The phone rings. Your teenage son has run away and gotten into a fight. Again.
He’s back at Sonoma County’s juvenile hall off Highway 12 in rural east Santa Rosa.
For the next several months, you attend meetings with his public defender, make his court appointments and visit him twice a week while working full time and shuttling your other children between school and sports.
Then you get the bill.
There’s no daily charge for adults booked into Sonoma County Jail, but that’s not the case for kids consigned to juvenile hall.
Parents of incarcerated Sonoma County children are billed a daily base fee of $32, among the most expensive in the state. The daily charge is in addition to restitution and a list of other fees levied by the criminal justice system, from drug testing to the staff time it takes to collect the bill.
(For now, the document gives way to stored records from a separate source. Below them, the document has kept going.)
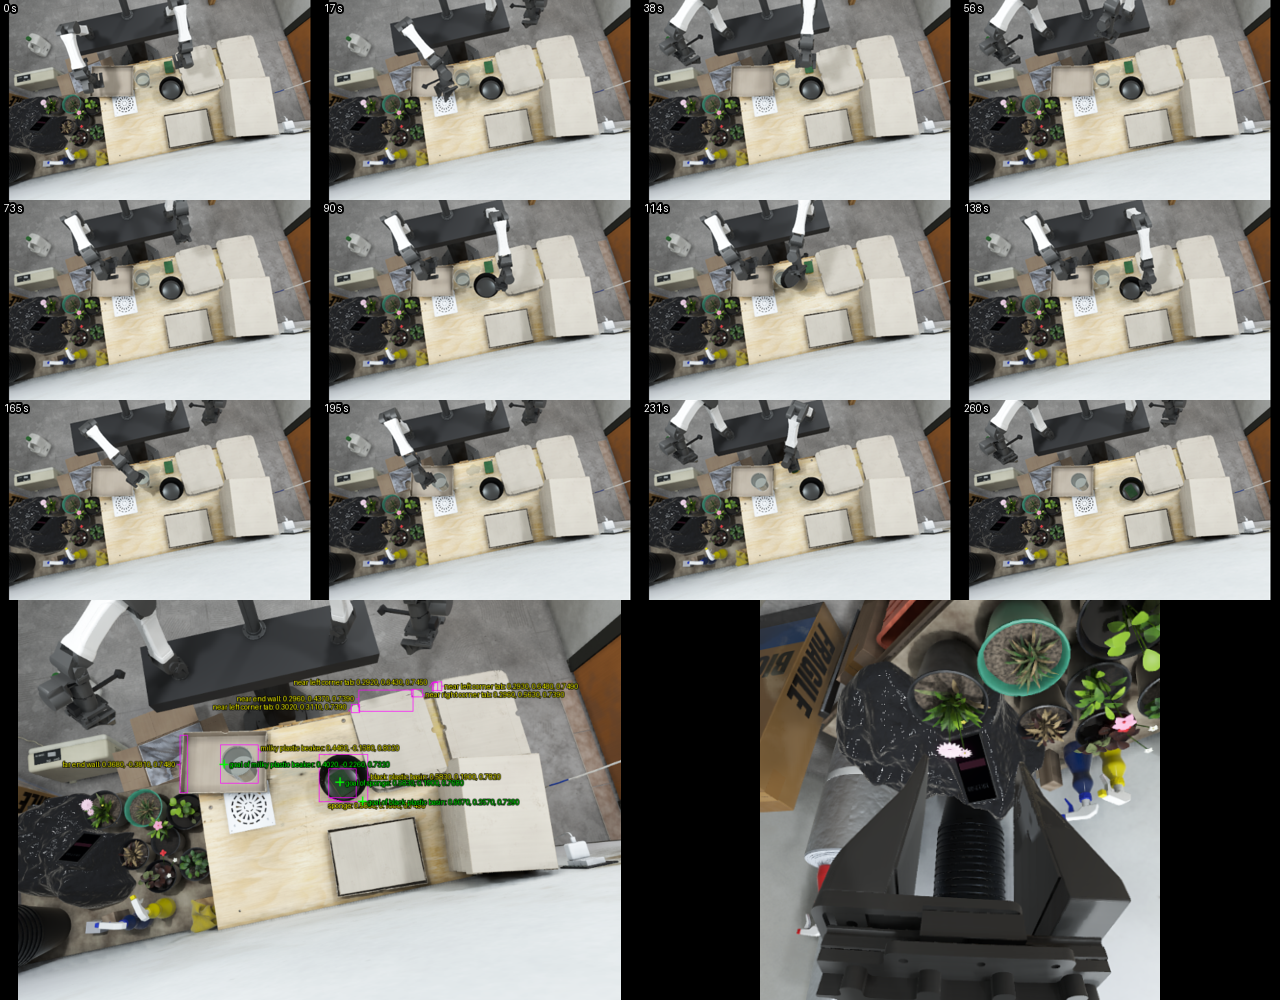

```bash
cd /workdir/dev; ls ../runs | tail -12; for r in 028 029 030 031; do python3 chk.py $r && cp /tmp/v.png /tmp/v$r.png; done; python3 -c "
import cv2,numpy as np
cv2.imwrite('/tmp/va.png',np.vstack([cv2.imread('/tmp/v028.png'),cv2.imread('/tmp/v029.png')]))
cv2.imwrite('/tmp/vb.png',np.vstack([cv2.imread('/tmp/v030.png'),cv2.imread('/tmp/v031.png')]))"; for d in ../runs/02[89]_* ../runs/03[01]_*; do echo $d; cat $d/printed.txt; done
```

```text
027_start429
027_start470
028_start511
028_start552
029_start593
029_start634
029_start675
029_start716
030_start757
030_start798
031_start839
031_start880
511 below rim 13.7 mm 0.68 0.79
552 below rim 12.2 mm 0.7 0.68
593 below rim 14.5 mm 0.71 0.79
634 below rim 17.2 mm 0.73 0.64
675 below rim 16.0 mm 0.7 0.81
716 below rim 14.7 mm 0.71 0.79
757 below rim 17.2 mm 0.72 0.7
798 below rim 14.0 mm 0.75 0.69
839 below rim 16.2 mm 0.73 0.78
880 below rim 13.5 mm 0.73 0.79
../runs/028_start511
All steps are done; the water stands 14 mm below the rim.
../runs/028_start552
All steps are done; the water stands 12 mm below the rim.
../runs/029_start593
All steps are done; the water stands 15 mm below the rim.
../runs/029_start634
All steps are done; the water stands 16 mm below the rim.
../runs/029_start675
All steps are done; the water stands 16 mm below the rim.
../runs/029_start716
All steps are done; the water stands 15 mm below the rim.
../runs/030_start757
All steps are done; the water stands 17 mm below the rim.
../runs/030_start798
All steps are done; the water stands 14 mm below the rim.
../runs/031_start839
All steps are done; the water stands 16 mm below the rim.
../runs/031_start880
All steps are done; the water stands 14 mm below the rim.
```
And many parents can’t afford it.
More than $4 million in outstanding bills is hanging over the heads of the parents and guardians of children arrested in Sonoma County, according to numbers provided by the probation department. About $1 million was billed within the past three years. The debt can result in garnished wages, deductions from state tax refunds and calls from collection agencies.
“It’s a double whammy,” said Sonoma County Public Defender Kathleen Pozzi, adding that a child’s arrest is traumatic for families, and the hefty bills that follow further strain parents’ and guardians’ efforts to maintain stability.
“Parents are responsible for their children, but should they be held responsible, financially, when they have no choice, when their children are being housed in a facility?”